Né en 1918, Jean Brossel a été une figure clé du développement de la physique atomique, cofondant avec Alfred Kastler le Laboratoire de Spectroscopie Hertzienne de l’École Normale Supérieure, aujourd’hui intitulé Laboratoire Kastler Brossel. Il a contribué à des avancées scientifiques majeures, telles que le développement de la méthode de pompage optique, tout en formant de nombreux physiciens de renom. Son travail a laissé un héritage durable dans la recherche scientifique et l’enseignement en France.

La carrière de Jean Brossel

Jean Brossel naît le 15 août 1918 à Périgueux.

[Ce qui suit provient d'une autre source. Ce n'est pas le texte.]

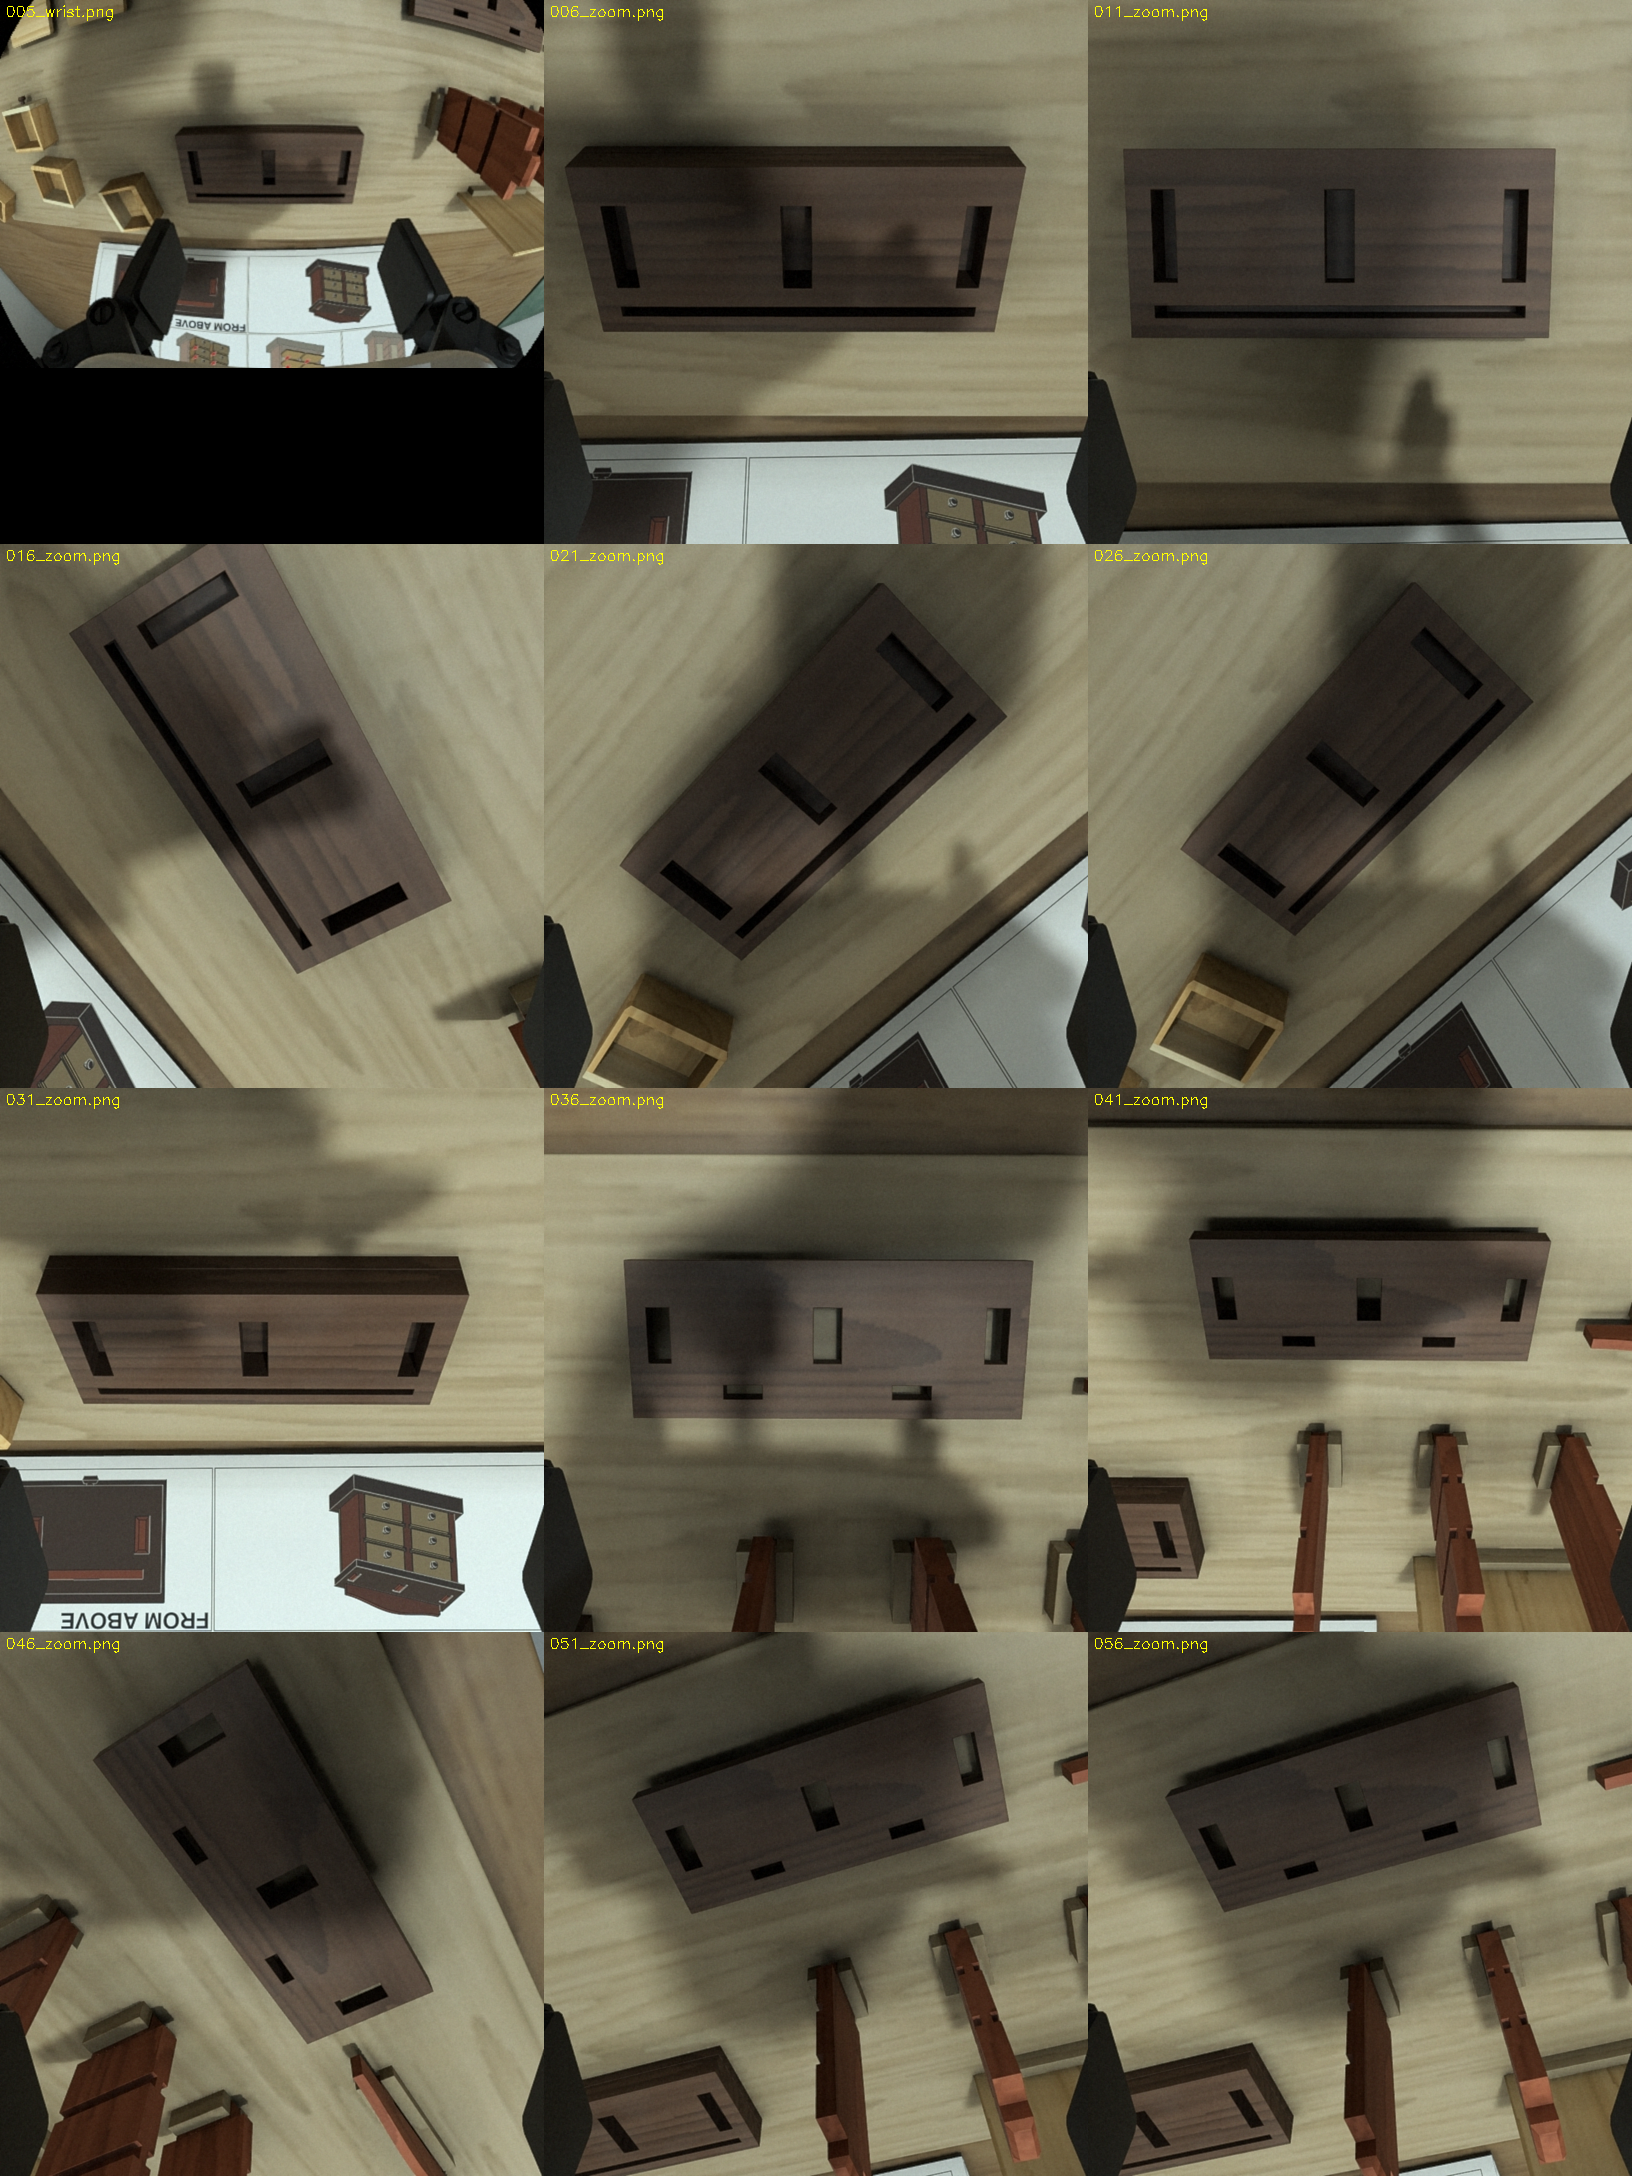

Il est reçu au concours d’entrée à l’École normale supérieure en 1938, mais la guerre l’empêche d’y poursuivre immédiatement ses études : il est mobilisé deux ans. Il effectue sa scolarité à l’ENS de 1941 à 1945. Après la guerre et des années d’occupation, les laboratoires français manquent de tout, la recherche étant dans un piteux état, alors qu’elle avait bien progressé dans les pays anglo-saxons. C’est pourquoi Alfred Kastler oriente son élève Jean Brossel à poursuivre sa formation au Royaume Uni et aux USA, afin de rapporter ensuite en France les connaissances récentes et les idées permettant de mettre à jour les thèmes de recherche. Brossel quitte donc la France après la guerre (comme l’ont fait aussi Jacques Friedel et Anatole Abragam), et jusqu’en 1951 va se perfectionner, en particulier expérimentalement : d’abord au sein du groupe de Samuel Tolansky à Manchester, très versé dans la spectroscopie atomique, puis dans celui de Francis Bitter au MIT dans le Massachussets aux Etats-Unis, où il prépare sa thèse, tout en restant en étroit contact épistolaire avec Kastler.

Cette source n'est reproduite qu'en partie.